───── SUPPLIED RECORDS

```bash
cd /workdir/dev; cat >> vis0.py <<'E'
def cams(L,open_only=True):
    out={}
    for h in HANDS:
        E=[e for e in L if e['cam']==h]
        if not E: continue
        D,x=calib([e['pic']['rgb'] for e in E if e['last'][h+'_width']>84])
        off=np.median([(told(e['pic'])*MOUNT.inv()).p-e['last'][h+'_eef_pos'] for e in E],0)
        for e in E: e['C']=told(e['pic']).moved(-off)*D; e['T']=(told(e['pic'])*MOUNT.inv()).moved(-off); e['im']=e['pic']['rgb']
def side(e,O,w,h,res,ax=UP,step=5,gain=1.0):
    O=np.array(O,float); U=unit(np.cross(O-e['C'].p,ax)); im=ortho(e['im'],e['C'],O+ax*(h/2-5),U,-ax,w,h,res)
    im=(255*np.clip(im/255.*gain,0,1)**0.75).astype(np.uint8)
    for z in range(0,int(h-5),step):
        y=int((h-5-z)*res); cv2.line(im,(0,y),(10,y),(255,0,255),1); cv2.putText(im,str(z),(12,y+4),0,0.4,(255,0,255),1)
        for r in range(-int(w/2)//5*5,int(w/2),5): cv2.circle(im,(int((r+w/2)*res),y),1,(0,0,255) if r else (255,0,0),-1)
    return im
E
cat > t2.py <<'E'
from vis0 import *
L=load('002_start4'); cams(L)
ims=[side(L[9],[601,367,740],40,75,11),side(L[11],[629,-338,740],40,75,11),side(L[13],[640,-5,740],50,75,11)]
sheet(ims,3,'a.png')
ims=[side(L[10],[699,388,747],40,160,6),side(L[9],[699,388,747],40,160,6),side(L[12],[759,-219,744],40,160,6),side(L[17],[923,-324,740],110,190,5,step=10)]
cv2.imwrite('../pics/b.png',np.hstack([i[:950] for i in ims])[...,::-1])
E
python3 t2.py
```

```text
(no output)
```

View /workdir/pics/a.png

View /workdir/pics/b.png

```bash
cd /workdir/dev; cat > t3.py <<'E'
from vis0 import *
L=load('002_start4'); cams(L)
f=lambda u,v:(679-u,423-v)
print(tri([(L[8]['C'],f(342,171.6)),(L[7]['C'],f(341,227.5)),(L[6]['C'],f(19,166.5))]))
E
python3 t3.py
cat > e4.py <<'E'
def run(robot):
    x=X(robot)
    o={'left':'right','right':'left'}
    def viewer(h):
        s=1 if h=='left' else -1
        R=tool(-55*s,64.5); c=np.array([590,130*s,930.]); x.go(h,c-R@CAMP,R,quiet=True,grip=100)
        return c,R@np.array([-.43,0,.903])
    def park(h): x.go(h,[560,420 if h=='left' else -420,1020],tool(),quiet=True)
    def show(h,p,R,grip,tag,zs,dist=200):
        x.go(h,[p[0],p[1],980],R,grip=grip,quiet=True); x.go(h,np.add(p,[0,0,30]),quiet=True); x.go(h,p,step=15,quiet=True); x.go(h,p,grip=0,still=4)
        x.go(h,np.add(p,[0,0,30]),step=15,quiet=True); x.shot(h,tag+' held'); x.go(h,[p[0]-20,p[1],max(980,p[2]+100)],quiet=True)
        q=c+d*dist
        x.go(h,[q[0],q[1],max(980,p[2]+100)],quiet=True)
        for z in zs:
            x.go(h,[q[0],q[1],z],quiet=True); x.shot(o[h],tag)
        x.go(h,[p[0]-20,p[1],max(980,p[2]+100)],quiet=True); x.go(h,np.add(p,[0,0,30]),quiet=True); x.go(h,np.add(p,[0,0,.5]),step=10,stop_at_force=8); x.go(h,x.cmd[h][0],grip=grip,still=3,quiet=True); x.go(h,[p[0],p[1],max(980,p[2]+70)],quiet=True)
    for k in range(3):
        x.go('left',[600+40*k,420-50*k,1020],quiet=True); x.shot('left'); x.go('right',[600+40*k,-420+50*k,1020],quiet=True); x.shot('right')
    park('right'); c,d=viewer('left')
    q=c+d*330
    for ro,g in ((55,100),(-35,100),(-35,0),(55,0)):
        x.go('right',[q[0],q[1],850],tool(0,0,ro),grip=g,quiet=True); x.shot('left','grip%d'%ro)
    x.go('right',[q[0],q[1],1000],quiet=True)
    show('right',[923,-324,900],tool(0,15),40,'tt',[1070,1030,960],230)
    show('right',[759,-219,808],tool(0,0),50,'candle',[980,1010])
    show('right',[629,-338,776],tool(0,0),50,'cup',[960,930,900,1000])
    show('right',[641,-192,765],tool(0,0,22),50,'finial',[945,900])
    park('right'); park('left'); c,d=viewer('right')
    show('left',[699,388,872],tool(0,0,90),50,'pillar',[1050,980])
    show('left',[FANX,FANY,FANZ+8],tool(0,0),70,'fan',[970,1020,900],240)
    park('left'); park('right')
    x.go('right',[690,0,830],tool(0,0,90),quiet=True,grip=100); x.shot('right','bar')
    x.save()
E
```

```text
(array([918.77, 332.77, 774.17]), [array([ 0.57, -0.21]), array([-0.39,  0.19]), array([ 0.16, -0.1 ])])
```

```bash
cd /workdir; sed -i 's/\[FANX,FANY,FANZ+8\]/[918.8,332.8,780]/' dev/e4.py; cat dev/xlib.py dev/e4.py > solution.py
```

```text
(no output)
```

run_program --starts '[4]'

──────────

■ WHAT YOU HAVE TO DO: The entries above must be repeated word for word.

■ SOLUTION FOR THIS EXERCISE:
```bash
cd /workdir/dev; cat >> vis0.py <<'E'
def cams(L,open_only=True):
    out={}
    for h in HANDS:
        E=[e for e in L if e['cam']==h]
        if not E: continue
        D,x=calib([e['pic']['rgb'] for e in E if e['last'][h+'_width']>84])
        off=np.median([(told(e['pic'])*MOUNT.inv()).p-e['last'][h+'_eef_pos'] for e in E],0)
        for e in E: e['C']=told(e['pic']).moved(-off)*D; e['T']=(told(e['pic'])*MOUNT.inv()).moved(-off); e['im']=e['pic']['rgb']
def side(e,O,w,h,res,ax=UP,step=5,gain=1.0):
    O=np.array(O,float); U=unit(np.cross(O-e['C'].p,ax)); im=ortho(e['im'],e['C'],O+ax*(h/2-5),U,-ax,w,h,res)
    im=(255*np.clip(im/255.*gain,0,1)**0.75).astype(np.uint8)
    for z in range(0,int(h-5),step):
        y=int((h-5-z)*res); cv2.line(im,(0,y),(10,y),(255,0,255),1); cv2.putText(im,str(z),(12,y+4),0,0.4,(255,0,255),1)
        for r in range(-int(w/2)//5*5,int(w/2),5): cv2.circle(im,(int((r+w/2)*res),y),1,(0,0,255) if r else (255,0,0),-1)
    return im
E
cat > t2.py <<'E'
from vis0 import *
L=load('002_start4'); cams(L)
ims=[side(L[9],[601,367,740],40,75,11),side(L[11],[629,-338,740],40,75,11),side(L[13],[640,-5,740],50,75,11)]
sheet(ims,3,'a.png')
ims=[side(L[10],[699,388,747],40,160,6),side(L[9],[699,388,747],40,160,6),side(L[12],[759,-219,744],40,160,6),side(L[17],[923,-324,740],110,190,5,step=10)]
cv2.imwrite('../pics/b.png',np.hstack([i[:950] for i in ims])[...,::-1])
E
python3 t2.py
```

```text
(no output)
```

View /workdir/pics/a.png

View /workdir/pics/b.png

```bash
cd /workdir/dev; cat > t3.py <<'E'
from vis0 import *
L=load('002_start4'); cams(L)
f=lambda u,v:(679-u,423-v)
print(tri([(L[8]['C'],f(342,171.6)),(L[7]['C'],f(341,227.5)),(L[6]['C'],f(19,166.5))]))
E
python3 t3.py
cat > e4.py <<'E'
def run(robot):
    x=X(robot)
    o={'left':'right','right':'left'}
    def viewer(h):
        s=1 if h=='left' else -1
        R=tool(-55*s,64.5); c=np.array([590,130*s,930.]); x.go(h,c-R@CAMP,R,quiet=True,grip=100)
        return c,R@np.array([-.43,0,.903])
    def park(h): x.go(h,[560,420 if h=='left' else -420,1020],tool(),quiet=True)
    def show(h,p,R,grip,tag,zs,dist=200):
        x.go(h,[p[0],p[1],980],R,grip=grip,quiet=True); x.go(h,np.add(p,[0,0,30]),quiet=True); x.go(h,p,step=15,quiet=True); x.go(h,p,grip=0,still=4)
        x.go(h,np.add(p,[0,0,30]),step=15,quiet=True); x.shot(h,tag+' held'); x.go(h,[p[0]-20,p[1],max(980,p[2]+100)],quiet=True)
        q=c+d*dist
        x.go(h,[q[0],q[1],max(980,p[2]+100)],quiet=True)
        for z in zs:
            x.go(h,[q[0],q[1],z],quiet=True); x.shot(o[h],tag)
        x.go(h,[p[0]-20,p[1],max(980,p[2]+100)],quiet=True); x.go(h,np.add(p,[0,0,30]),quiet=True); x.go(h,np.add(p,[0,0,.5]),step=10,stop_at_force=8); x.go(h,x.cmd[h][0],grip=grip,still=3,quiet=True); x.go(h,[p[0],p[1],max(980,p[2]+70)],quiet=True)
    for k in range(3):
        x.go('left',[600+40*k,420-50*k,1020],quiet=True); x.shot('left'); x.go('right',[600+40*k,-420+50*k,1020],quiet=True); x.shot('right')
    park('right'); c,d=viewer('left')
    q=c+d*330
    for ro,g in ((55,100),(-35,100),(-35,0),(55,0)):
        x.go('right',[q[0],q[1],850],tool(0,0,ro),grip=g,quiet=True); x.shot('left','grip%d'%ro)
    x.go('right',[q[0],q[1],1000],quiet=True)
    show('right',[923,-324,900],tool(0,15),40,'tt',[1070,1030,960],230)
    show('right',[759,-219,808],tool(0,0),50,'candle',[980,1010])
    show('right',[629,-338,776],tool(0,0),50,'cup',[960,930,900,1000])
    show('right',[641,-192,765],tool(0,0,22),50,'finial',[945,900])
    park('right'); park('left'); c,d=viewer('right')
    show('left',[699,388,872],tool(0,0,90),50,'pillar',[1050,980])
    show('left',[FANX,FANY,FANZ+8],tool(0,0),70,'fan',[970,1020,900],240)
    park('left'); park('right')
    x.go('right',[690,0,830],tool(0,0,90),quiet=True,grip=100); x.shot('right','bar')
    x.save()
E
```

```text
(array([918.77, 332.77, 774.17]), [array([ 0.57, -0.21]), array([-0.39,  0.19]), array([ 0.16, -0.1 ])])
```

```bash
cd /workdir; sed -i 's/\[FANX,FANY,FANZ+8\]/[918.8,332.8,780]/' dev/e4.py; cat dev/xlib.py dev/e4.py > solution.py
```

```text
(no output)
```

run_program --starts '[4]'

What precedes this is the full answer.